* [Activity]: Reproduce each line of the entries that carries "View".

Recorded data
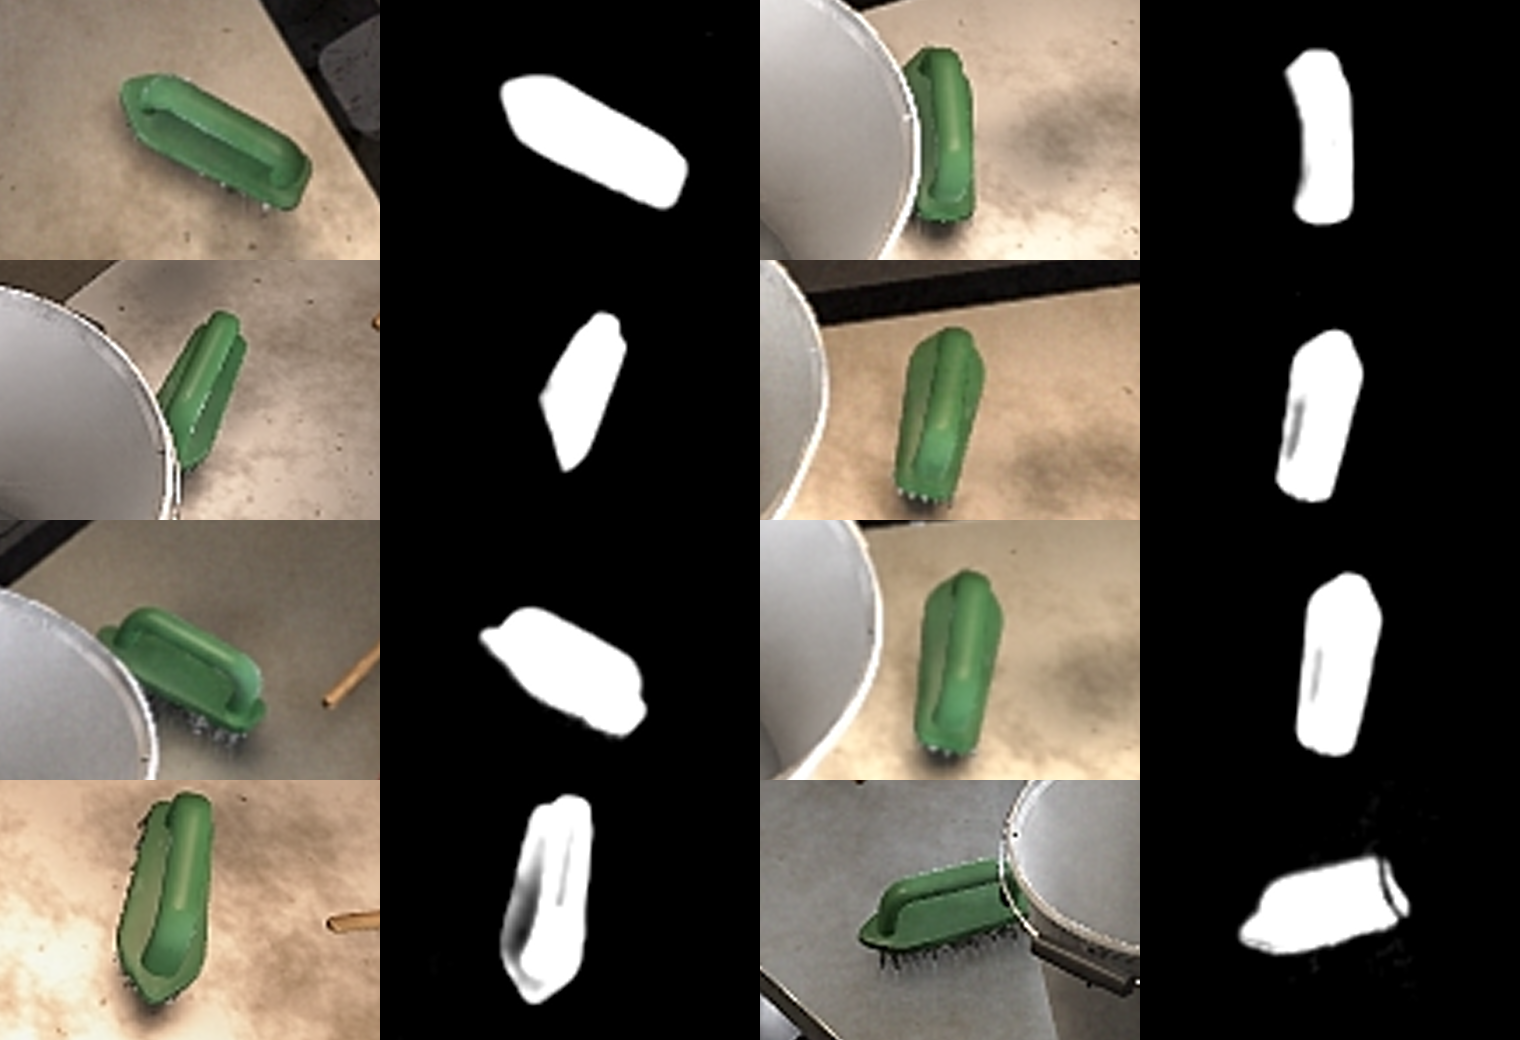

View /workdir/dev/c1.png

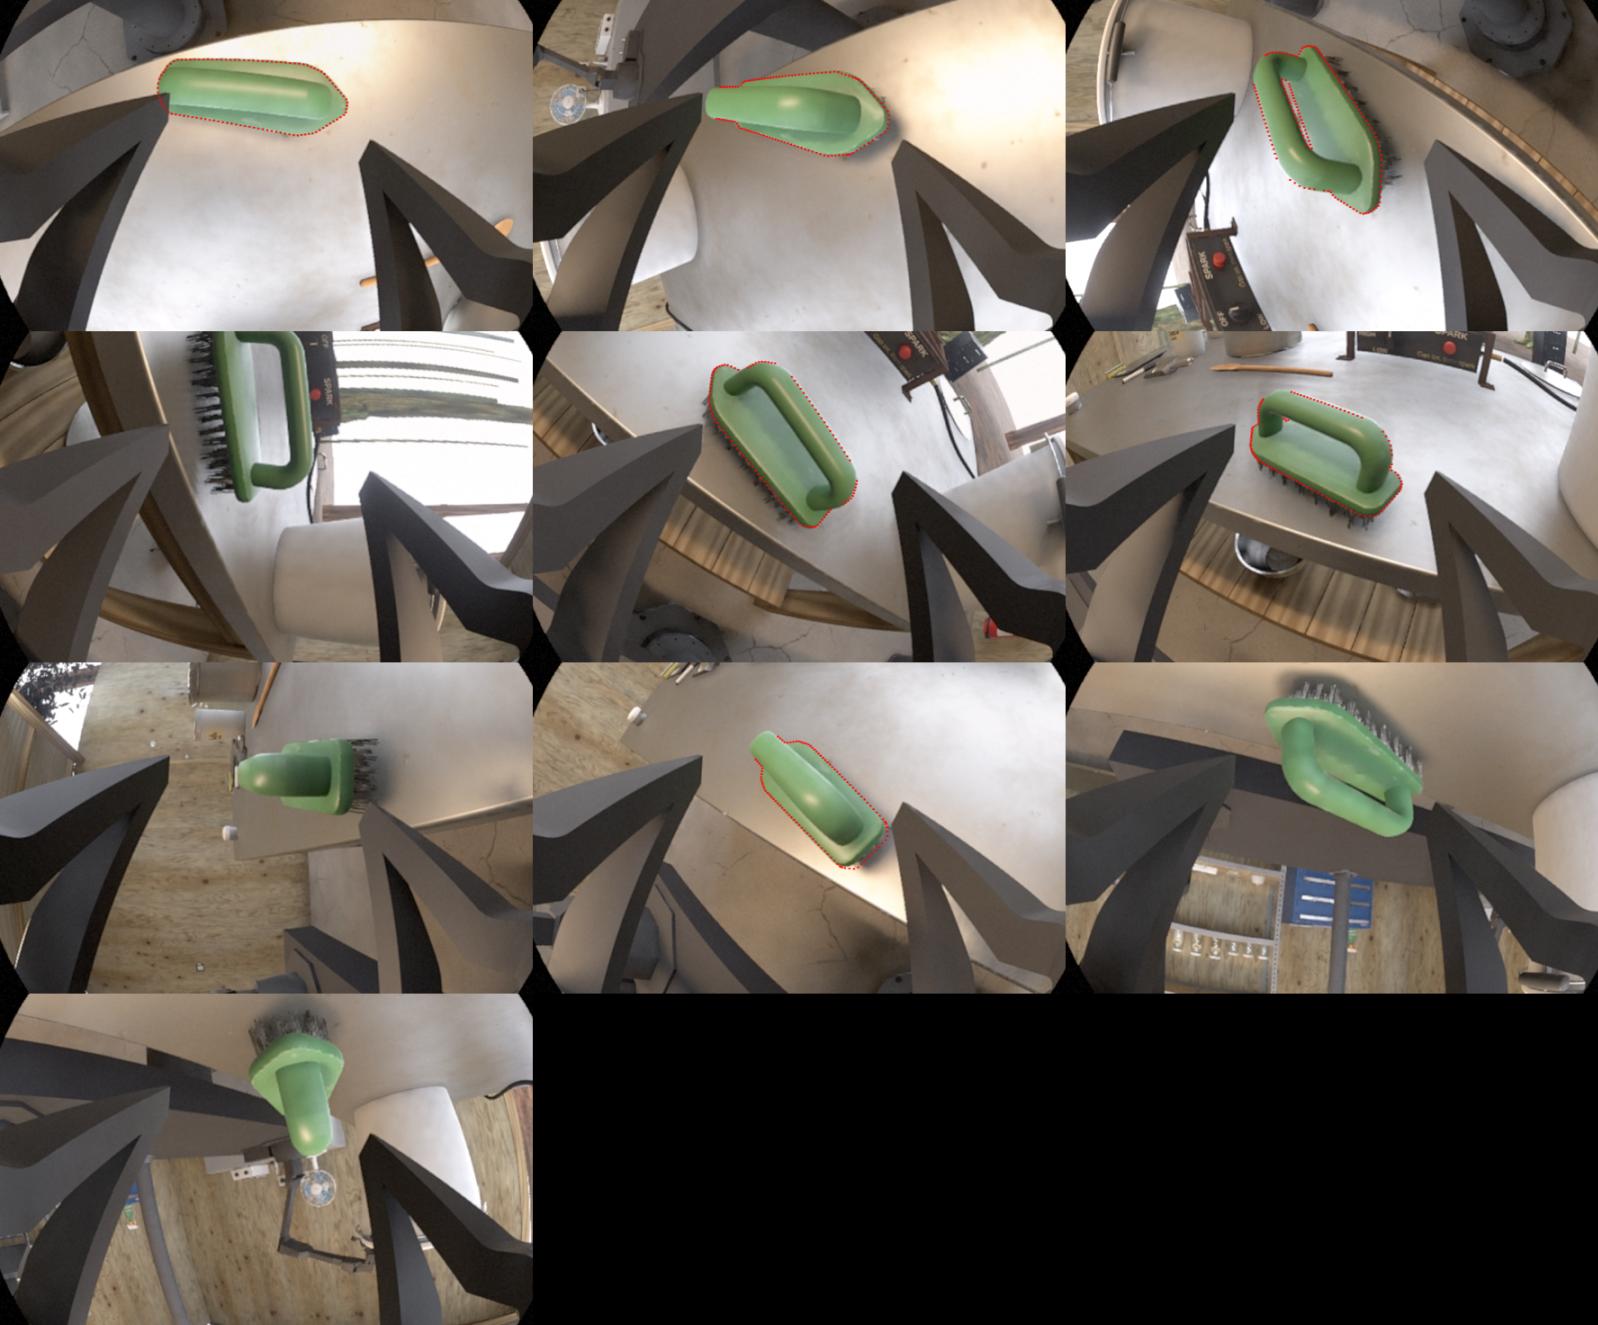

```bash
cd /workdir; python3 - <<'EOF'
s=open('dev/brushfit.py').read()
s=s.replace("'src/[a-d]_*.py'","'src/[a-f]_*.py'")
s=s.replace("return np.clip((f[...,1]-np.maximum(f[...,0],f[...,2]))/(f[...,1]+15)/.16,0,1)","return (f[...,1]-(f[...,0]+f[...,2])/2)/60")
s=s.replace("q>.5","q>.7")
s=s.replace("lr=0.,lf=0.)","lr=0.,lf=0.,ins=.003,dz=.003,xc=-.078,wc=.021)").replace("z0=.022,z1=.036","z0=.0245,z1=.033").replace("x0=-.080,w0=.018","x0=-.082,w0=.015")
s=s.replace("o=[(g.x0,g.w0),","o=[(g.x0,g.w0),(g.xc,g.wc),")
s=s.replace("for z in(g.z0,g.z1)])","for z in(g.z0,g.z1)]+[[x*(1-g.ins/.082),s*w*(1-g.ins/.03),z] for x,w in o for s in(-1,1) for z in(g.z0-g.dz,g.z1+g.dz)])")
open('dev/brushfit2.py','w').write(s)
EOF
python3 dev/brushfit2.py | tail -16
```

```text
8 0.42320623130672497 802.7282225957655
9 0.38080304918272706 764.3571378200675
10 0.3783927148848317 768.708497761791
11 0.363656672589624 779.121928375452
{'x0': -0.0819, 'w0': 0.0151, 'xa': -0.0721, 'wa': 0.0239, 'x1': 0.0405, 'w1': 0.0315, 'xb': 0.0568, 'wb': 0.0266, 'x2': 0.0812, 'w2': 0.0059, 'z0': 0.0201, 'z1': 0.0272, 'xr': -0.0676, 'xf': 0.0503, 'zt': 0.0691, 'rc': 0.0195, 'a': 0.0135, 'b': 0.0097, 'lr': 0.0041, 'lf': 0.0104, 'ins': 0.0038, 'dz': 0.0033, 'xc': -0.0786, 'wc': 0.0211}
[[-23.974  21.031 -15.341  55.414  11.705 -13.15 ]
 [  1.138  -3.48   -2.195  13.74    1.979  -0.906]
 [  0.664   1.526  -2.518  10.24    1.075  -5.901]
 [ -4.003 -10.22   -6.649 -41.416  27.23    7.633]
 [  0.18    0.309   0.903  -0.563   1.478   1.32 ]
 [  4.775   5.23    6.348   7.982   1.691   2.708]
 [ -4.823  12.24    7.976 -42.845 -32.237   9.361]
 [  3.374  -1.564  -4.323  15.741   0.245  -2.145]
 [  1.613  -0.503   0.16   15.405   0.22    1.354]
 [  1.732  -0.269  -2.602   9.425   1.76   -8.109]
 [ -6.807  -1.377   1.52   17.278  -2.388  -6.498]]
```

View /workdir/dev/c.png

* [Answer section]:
View /workdir/dev/c1.png
View /workdir/dev/c.png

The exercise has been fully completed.